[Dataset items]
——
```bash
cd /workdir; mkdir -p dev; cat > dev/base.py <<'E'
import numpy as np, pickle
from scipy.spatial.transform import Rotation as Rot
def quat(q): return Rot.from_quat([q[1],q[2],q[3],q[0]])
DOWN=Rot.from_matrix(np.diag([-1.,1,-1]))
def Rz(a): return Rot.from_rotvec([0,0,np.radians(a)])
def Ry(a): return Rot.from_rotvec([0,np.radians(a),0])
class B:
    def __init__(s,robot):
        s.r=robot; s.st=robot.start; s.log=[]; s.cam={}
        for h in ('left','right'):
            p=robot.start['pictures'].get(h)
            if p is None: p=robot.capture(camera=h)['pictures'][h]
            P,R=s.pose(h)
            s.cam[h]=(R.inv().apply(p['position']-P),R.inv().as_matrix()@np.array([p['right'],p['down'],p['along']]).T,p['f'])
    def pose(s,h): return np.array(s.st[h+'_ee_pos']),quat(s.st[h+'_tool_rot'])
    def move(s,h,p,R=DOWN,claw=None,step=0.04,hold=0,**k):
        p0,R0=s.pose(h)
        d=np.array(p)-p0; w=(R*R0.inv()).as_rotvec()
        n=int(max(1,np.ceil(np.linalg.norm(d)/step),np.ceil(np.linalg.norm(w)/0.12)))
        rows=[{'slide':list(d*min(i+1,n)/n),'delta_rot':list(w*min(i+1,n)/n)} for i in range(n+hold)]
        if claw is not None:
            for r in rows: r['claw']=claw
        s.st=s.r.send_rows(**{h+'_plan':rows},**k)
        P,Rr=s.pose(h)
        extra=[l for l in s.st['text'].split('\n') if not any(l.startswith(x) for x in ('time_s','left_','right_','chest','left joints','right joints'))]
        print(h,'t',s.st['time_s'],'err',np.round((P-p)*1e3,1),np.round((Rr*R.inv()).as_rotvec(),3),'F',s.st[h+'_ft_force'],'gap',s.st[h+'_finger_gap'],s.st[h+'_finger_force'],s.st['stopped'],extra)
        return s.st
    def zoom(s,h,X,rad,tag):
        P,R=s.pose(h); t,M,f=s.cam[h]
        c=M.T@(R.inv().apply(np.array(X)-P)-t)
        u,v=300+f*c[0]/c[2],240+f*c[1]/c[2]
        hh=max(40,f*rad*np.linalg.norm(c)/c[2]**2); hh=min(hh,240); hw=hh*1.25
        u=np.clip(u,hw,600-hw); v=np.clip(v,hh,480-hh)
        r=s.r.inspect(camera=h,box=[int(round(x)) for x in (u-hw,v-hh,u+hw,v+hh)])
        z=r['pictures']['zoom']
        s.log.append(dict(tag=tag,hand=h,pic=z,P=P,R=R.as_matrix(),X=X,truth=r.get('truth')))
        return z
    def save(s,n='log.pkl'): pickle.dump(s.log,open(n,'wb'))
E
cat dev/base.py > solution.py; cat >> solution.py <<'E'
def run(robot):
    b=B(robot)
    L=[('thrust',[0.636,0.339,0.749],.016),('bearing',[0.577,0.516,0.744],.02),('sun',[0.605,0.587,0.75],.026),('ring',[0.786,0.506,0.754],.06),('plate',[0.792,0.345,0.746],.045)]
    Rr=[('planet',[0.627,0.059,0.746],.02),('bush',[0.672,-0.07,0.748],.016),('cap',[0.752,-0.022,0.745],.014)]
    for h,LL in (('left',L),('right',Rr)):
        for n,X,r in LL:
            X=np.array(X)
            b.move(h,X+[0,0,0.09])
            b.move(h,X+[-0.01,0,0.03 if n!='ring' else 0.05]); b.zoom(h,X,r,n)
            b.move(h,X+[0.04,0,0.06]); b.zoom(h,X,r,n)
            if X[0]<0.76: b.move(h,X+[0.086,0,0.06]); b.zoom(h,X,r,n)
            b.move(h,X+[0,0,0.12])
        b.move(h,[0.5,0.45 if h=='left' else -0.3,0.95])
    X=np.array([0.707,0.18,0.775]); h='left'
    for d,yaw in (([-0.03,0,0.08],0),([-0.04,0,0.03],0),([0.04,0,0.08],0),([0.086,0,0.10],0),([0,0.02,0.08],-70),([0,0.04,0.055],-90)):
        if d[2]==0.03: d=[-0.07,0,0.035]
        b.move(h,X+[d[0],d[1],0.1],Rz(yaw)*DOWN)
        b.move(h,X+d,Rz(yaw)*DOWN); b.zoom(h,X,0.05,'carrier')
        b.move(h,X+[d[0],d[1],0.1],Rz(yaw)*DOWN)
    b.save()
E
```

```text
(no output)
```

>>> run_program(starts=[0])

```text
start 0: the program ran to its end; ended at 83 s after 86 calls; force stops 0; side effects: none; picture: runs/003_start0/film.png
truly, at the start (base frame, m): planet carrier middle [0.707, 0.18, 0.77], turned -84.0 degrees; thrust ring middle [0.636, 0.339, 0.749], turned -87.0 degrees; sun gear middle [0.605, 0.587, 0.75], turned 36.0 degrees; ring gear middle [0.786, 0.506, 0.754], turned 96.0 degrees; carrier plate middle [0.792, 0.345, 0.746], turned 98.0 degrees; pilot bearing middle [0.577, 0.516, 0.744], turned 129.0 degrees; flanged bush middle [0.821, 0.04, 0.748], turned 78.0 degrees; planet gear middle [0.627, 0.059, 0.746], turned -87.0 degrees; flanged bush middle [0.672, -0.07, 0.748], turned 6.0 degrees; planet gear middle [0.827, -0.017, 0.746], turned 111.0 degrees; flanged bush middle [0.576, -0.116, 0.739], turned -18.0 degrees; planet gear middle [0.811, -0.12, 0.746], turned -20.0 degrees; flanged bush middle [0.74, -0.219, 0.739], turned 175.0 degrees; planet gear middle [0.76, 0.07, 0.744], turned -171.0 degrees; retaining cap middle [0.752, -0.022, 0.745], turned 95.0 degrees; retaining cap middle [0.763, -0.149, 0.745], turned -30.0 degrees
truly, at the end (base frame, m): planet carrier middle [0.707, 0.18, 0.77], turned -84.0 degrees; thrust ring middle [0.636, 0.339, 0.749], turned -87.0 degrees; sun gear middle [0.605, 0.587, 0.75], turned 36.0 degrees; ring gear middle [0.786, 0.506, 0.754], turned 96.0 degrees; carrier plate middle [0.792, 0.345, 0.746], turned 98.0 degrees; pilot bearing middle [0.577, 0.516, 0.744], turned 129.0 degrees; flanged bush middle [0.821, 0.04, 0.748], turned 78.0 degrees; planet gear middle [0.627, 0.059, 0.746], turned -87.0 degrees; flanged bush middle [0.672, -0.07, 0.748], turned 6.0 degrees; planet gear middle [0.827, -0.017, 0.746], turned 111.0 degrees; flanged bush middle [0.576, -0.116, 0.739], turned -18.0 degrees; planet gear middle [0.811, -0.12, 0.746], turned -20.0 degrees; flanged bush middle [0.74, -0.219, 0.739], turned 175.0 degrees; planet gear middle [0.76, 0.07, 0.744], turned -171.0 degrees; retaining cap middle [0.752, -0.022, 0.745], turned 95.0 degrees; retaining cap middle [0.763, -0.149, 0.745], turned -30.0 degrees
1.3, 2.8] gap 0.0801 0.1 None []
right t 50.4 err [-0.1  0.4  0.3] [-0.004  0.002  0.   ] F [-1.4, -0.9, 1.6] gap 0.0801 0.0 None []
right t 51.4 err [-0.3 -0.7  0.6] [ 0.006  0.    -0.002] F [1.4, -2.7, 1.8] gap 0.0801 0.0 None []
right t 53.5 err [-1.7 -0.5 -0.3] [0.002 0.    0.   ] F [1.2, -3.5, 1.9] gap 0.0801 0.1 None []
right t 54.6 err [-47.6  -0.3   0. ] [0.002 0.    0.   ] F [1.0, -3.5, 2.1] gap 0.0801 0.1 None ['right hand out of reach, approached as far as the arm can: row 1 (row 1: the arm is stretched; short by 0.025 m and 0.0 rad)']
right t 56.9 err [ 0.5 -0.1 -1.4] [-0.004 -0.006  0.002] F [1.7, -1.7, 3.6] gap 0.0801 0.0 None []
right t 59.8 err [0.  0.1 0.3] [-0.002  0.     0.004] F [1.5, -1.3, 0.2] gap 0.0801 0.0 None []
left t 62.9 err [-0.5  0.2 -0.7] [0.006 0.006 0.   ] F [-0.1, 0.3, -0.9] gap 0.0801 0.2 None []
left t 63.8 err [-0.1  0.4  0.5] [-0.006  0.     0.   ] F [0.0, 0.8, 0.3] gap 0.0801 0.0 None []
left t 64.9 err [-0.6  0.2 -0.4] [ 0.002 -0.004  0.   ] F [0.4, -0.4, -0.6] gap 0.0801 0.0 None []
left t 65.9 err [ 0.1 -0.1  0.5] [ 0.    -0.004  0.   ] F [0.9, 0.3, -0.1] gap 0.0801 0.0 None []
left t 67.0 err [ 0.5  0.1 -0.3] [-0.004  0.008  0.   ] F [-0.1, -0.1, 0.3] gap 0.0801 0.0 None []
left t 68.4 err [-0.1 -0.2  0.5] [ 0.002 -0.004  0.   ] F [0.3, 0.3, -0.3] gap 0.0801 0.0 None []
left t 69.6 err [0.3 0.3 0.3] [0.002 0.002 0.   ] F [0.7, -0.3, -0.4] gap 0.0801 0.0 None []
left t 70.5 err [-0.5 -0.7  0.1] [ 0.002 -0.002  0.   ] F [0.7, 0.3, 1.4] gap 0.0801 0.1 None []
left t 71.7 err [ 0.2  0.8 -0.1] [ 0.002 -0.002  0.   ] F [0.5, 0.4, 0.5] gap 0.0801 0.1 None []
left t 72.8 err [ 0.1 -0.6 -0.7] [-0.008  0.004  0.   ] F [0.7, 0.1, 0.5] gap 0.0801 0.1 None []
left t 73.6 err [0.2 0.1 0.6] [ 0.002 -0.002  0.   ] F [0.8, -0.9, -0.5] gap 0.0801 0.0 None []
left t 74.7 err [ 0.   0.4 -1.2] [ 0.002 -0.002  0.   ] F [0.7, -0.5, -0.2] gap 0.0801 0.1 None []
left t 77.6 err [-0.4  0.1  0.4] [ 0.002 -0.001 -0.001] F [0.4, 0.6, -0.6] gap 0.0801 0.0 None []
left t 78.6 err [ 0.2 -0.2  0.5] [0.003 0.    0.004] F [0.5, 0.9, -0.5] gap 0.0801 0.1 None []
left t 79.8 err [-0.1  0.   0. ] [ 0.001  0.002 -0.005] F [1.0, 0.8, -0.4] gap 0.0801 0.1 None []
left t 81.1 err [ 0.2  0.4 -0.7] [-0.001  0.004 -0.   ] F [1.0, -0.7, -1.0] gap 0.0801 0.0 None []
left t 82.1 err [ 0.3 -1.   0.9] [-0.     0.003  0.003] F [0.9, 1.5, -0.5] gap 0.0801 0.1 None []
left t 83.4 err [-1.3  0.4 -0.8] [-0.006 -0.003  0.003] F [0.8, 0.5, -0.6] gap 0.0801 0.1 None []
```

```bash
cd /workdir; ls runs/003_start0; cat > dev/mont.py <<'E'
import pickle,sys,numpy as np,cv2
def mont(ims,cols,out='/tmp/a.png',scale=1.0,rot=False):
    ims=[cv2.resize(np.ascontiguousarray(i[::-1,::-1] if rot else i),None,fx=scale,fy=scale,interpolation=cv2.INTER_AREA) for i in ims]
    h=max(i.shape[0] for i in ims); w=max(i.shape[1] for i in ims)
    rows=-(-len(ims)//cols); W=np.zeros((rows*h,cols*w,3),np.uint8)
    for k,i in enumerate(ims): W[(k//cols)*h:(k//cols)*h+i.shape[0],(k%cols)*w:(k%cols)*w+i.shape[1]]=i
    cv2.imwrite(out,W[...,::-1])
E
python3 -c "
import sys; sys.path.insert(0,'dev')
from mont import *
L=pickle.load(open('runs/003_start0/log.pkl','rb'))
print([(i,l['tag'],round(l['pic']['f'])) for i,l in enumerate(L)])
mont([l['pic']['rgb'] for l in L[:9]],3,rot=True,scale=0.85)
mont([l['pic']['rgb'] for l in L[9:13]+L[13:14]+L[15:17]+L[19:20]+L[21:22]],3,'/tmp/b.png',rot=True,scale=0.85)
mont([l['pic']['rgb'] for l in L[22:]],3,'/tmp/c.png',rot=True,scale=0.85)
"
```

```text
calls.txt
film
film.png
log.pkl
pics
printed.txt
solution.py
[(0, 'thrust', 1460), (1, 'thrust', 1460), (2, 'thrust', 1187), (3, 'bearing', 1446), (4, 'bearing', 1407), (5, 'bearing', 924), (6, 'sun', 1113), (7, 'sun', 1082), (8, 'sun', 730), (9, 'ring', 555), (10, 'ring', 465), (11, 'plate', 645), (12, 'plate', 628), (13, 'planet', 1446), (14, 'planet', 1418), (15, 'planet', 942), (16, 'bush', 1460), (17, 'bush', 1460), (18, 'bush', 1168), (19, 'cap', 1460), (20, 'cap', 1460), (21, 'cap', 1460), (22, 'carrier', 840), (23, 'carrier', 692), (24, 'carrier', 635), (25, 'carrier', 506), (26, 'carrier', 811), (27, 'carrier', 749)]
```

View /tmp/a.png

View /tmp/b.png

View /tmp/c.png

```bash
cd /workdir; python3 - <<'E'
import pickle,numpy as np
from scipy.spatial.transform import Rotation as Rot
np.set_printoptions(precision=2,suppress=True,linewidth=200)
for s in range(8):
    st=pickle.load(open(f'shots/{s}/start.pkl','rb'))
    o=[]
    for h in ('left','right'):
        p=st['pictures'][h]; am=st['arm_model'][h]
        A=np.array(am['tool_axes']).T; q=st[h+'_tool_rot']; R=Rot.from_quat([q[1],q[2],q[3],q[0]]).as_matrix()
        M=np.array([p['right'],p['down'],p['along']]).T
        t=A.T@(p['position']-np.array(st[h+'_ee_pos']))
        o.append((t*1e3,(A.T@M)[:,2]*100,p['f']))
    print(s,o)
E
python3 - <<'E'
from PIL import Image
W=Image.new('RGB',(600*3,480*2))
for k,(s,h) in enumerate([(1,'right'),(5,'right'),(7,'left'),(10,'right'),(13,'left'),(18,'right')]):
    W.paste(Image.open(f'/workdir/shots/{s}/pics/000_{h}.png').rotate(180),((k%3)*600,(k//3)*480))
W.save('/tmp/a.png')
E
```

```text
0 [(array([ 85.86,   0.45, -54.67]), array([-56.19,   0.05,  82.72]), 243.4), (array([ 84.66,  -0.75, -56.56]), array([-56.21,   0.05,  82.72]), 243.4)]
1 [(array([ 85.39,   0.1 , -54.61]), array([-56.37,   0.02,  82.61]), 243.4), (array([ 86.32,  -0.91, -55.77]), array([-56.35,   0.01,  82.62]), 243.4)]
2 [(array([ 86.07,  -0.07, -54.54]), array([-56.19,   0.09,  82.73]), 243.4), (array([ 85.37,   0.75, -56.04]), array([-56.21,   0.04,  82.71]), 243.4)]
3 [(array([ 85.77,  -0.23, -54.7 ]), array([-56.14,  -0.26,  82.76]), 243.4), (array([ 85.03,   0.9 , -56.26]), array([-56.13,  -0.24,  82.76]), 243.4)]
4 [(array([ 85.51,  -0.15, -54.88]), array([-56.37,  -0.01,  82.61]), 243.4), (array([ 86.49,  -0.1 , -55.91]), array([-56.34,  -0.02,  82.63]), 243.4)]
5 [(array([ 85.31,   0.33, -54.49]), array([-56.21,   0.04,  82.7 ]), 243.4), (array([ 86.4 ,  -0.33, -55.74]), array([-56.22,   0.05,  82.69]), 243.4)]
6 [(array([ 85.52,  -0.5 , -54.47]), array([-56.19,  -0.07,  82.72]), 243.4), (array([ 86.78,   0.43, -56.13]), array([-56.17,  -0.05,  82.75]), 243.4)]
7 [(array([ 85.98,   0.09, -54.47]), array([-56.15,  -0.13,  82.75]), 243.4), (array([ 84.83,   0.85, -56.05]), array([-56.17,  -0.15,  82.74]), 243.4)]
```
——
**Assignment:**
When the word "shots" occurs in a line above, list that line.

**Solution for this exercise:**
    st=pickle.load(open(f'shots/{s}/start.pkl','rb'))
    W.paste(Image.open(f'/workdir/shots/{s}/pics/000_{h}.png').rotate(180),((k%3)*600,(k//3)*480))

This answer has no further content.